Die zweite Session bot schwierigere Bedingungen: Leichter Regen zwischen FP1 und FP2 machte die Strecke zunächst rutschig und zwang die Teams, ihre Ausfahrt aus der Boxengasse zu verzögern. Die ersten Runden verliefen langsam, mehrere Fahrer agierten vorsichtig, und Bearman meldete über Funk einen reduzierten Grip.

Nach der ersten Viertelstunde sanken die Rundenzeiten, wobei Hamilton vor McLaren und Mercedes in Führung lag. Norris und Piastri zeigten ein solideres Tempo als im ersten Freien Training, während Russell Mercedes mit einer Bestzeit in Führung brachte. 1:34.430 auf mittlerer Gummioberfläche.

Norris ging dann hinunter 1:34, Bis auf einen Bremsplatten in Kurve 14. Seine Zeit wurde von Leclerc (1:33.763) unterboten, doch die Qualifying-Simulation mit weichen Reifen brachte ihn vor dem Rennen wieder in Führung. Kimi Antonelli und dann Norris, Autor von „Die beste Zeit in …“ 1:33.602.

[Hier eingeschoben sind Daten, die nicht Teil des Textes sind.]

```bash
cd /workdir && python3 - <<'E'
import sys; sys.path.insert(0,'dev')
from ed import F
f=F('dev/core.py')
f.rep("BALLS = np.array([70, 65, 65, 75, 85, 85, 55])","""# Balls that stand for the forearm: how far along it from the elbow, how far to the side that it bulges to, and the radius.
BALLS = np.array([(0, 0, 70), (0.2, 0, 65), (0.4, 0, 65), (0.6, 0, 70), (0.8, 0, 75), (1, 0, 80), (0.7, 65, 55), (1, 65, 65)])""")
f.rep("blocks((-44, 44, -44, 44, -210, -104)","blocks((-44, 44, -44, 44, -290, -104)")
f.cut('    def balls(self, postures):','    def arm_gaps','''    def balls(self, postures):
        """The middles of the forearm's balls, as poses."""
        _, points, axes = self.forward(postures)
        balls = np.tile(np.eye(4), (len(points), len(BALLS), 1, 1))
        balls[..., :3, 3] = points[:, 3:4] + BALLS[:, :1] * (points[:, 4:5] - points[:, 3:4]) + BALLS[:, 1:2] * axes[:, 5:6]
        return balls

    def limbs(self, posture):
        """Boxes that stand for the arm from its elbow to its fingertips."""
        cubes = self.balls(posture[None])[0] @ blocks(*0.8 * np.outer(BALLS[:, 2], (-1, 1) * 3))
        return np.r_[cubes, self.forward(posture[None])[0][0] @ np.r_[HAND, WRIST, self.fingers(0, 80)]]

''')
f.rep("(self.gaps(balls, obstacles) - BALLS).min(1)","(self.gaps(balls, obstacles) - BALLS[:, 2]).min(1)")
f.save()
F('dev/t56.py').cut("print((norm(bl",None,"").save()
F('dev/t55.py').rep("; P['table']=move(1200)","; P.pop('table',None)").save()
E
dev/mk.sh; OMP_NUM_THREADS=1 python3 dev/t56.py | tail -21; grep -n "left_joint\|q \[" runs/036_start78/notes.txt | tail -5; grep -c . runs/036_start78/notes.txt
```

Die Session wurde durch eine erste rote Flagge zur Streckenkontrolle unterbrochen. wegen einem MannlochEine zweite Unterbrechung beendete das Training vorzeitig und verhinderte, dass viele Fahrer ihr geplantes Programm absolvieren konnten. Leclerc belegte trotz eines Getriebeproblems gegen Ende den dritten Platz, nachdem er per Funk angewiesen worden war, vor seinem Boxenstopp keine Gangwechsel mehr vorzunehmen.

Norris beendete das Spiel somit mit einem Vorsprung von 0.029 auf Antonelli und knapp über ein Zehntel auf Leclerc. Gute Anzeichen für Nico Hülkenberg, Vierter vor den Racing Bulls von Liam Lawson e Isaak HadjarRussell, Albon, Verstappen und Hamilton komplettierten die Top Ten.

Stroll, Gasly und Sainz folgten, Piastri wurde Vierzehnter, ohne auf dem weichen Reifen eine nennenswerte Erfahrung gesammelt zu haben. Die Reihenfolge komplettierten Tsunoda, Colapinto, Bearman, Alonso, Ocon und Bortoleto.